"Mary Stuart " par Stuart Seide au Théâtre du Nord

Publié le par Guy Le Flécher

Une reine à bout de souffle après 20 ans d’emprisonnement ; des domestiques cupides qui se disputent ses derniers bijoux… C’est que leur maîtresse n’a, jamais, non plus, été tendre. Capricieuse princesse d’Ecosse, la très catholique Mary Stuart (1542-1587), éphémère épouse de François II et souveraine de France, lutta sa brève vie durant pour retrouver et conserver son pouvoir sur la terre de ses ancêtres ; et, pourquoi pas, aussi, sur celle de sa cousine Elizabeth, bâtarde d’Henry VIII, sévère et protestante reine d’Angleterre, chahutée par le destin, déchirée par le pouvoir.
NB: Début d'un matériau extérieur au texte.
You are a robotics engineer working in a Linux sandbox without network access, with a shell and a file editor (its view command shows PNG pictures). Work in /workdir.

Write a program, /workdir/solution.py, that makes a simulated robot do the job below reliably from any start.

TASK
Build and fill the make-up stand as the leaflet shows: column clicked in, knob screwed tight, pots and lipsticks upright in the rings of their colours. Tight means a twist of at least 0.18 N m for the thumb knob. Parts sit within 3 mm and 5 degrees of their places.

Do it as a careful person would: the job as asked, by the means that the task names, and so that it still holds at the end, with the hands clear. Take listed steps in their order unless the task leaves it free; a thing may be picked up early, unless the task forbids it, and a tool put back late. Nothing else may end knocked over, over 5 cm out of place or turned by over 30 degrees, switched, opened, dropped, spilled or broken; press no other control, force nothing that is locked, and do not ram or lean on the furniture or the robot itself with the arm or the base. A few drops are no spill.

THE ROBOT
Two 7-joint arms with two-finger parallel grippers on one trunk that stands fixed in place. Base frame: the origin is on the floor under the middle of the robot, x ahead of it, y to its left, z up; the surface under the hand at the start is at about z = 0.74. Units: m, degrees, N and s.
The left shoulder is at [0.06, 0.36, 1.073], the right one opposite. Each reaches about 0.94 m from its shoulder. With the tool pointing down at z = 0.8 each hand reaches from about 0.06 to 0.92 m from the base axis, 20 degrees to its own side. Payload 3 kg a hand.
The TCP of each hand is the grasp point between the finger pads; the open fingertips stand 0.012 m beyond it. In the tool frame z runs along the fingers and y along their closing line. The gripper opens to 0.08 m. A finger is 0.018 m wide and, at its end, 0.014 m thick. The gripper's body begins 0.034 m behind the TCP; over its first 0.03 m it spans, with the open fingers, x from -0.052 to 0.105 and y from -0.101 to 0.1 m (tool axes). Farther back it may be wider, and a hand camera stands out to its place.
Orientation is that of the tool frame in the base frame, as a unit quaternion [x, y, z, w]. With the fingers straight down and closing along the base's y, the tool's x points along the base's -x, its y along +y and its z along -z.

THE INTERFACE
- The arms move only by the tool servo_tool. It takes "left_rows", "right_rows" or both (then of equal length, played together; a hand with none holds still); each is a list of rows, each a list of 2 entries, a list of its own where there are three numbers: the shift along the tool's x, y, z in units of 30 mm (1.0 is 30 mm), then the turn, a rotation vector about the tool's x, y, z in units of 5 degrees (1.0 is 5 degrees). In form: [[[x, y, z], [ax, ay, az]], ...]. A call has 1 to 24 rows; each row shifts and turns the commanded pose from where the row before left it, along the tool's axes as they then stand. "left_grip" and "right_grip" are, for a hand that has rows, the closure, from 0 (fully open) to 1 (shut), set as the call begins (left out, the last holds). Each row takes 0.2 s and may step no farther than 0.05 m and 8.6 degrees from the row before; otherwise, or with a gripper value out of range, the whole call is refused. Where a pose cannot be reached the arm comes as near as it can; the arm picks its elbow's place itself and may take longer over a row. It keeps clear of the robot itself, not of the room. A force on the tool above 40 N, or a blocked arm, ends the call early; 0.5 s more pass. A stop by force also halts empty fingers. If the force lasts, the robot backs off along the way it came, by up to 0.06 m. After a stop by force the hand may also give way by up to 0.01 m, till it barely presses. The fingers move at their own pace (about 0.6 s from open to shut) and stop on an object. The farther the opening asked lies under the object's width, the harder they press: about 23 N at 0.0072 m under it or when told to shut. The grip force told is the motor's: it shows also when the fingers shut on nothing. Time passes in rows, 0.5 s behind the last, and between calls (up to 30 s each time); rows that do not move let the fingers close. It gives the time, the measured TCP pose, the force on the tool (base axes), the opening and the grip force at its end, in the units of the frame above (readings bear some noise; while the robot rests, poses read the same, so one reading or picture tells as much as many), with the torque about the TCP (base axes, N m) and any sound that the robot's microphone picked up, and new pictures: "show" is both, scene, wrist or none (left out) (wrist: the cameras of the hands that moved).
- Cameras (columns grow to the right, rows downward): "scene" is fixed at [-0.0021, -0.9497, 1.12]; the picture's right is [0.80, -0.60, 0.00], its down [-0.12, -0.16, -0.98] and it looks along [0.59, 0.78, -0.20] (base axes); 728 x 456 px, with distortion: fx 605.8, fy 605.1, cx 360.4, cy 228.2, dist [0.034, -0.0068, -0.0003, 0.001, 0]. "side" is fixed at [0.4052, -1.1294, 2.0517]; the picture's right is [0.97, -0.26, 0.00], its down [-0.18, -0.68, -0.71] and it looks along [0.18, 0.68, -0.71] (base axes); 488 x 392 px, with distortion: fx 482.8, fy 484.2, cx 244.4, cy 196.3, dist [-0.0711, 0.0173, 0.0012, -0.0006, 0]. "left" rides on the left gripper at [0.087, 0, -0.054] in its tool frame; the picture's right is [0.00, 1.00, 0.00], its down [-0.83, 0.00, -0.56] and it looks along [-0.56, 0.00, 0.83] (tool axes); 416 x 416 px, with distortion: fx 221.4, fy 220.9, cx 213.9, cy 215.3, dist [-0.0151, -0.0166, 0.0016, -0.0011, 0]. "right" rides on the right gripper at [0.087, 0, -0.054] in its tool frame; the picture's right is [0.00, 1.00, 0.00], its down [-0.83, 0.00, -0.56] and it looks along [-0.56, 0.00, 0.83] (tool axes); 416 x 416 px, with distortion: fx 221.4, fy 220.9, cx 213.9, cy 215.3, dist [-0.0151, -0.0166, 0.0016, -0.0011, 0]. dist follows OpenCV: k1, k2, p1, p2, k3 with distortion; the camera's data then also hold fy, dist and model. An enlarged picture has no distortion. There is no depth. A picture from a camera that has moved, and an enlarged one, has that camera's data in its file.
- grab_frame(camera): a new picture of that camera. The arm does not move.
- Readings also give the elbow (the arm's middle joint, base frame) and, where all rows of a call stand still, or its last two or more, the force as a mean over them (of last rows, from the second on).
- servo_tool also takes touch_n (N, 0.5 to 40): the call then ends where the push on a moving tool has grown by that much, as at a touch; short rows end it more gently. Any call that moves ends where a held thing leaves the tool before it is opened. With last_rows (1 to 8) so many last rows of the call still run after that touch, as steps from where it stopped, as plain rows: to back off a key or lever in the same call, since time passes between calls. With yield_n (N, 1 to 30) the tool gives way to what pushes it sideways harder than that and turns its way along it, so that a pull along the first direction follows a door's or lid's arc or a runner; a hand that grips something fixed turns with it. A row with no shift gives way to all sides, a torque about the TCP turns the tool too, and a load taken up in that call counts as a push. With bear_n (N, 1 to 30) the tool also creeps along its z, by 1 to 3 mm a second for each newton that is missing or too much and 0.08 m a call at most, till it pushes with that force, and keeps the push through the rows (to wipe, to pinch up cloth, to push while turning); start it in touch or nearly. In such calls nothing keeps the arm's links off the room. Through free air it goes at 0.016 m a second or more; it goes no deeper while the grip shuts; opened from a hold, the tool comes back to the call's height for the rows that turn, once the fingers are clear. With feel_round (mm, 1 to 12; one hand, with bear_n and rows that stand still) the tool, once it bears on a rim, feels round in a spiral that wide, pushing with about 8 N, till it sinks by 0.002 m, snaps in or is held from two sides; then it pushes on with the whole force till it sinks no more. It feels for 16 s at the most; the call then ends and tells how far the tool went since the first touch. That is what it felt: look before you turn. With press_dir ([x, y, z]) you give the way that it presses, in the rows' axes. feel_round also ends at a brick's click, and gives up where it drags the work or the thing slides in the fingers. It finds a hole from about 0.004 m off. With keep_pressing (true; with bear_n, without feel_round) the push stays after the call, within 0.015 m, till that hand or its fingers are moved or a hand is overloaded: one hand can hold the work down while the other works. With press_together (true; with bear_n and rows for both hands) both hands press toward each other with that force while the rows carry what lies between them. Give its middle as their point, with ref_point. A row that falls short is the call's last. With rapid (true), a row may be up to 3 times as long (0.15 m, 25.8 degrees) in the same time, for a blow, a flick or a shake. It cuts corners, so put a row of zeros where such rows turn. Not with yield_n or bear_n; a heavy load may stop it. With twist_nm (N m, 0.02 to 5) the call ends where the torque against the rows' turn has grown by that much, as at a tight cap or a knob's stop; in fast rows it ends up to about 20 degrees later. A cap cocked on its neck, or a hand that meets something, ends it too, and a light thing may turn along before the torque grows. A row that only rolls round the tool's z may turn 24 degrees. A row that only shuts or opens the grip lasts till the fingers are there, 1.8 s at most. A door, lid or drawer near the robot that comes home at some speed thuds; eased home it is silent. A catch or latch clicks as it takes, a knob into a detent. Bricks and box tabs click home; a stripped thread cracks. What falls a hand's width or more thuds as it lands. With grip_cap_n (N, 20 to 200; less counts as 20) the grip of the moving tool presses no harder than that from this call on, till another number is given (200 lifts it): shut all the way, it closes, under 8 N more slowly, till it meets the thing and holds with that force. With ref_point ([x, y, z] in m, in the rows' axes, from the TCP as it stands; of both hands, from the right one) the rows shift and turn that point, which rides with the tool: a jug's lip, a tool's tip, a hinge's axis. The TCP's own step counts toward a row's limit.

 Laquelle Elizabeth, magnifiquement rendue par Cécilia Garcia Fogel,  finit par condamner à mort son intriguante parente, une des femmes les plus romanesques, les plus cultivées de son siècle. Mary Stuart a brûlé sa vie. Avant de se sauver in extremis, de se libérer enfin, par une mort offerte à Dieu, vibrante de mysticisme, prenant soudain l’allure royale qui la fait entrer dans la légende. Comme dans une arène, Mary (Océane Mozas), hagarde et frémissante, promène une détresse obsédée de sainteté. Elle va en direct, sans artifice, devant nous, au bout du chemin. Elle s’offre, se donne. Et son jeu colle admirablement au personnage.

Loin de toute reconstitution historique, Stuart Seide a conçu son spectacle comme une fable universelle qui met à nu les mécanismes du pouvoir comme servitude et le conflit entre l’intime et le public : il était une fois une reine qui emprisonnait une autre reine… L’une, redoutée et autoritaire, a renoncé à sa vie de femme pour gouverner aussi librement qu’un homme. L’autre suscite passions et fascination.

A partir de cette guerre impitoyable que se livrent deux femmes qui ont chacune du sang sur les mains, Friedrich Schiller (1759-1805) écrit, en 1800, une épopée haletante et place l’humain au cœur des enjeux politiques. Surtout, il imagine à l’acte III « la » rencontre-confrontation des deux lionnes qui ne s’est jamais produite dans l’Histoire, mais qui se fait sur la scène du Théâtre du Nord, envahie de vraie terre. Presque un ring où s’enchaînent, se déchaînent et se fracassent rivalité amoureuse, jalousie et haine réciproques. Sous les yeux d’amants, d’amis et de conseillers comploteurs ou traîtres : neuf beaux rôles troubles, sournois, machiavéliques parfois, parfaitement interprétés et mis en scène.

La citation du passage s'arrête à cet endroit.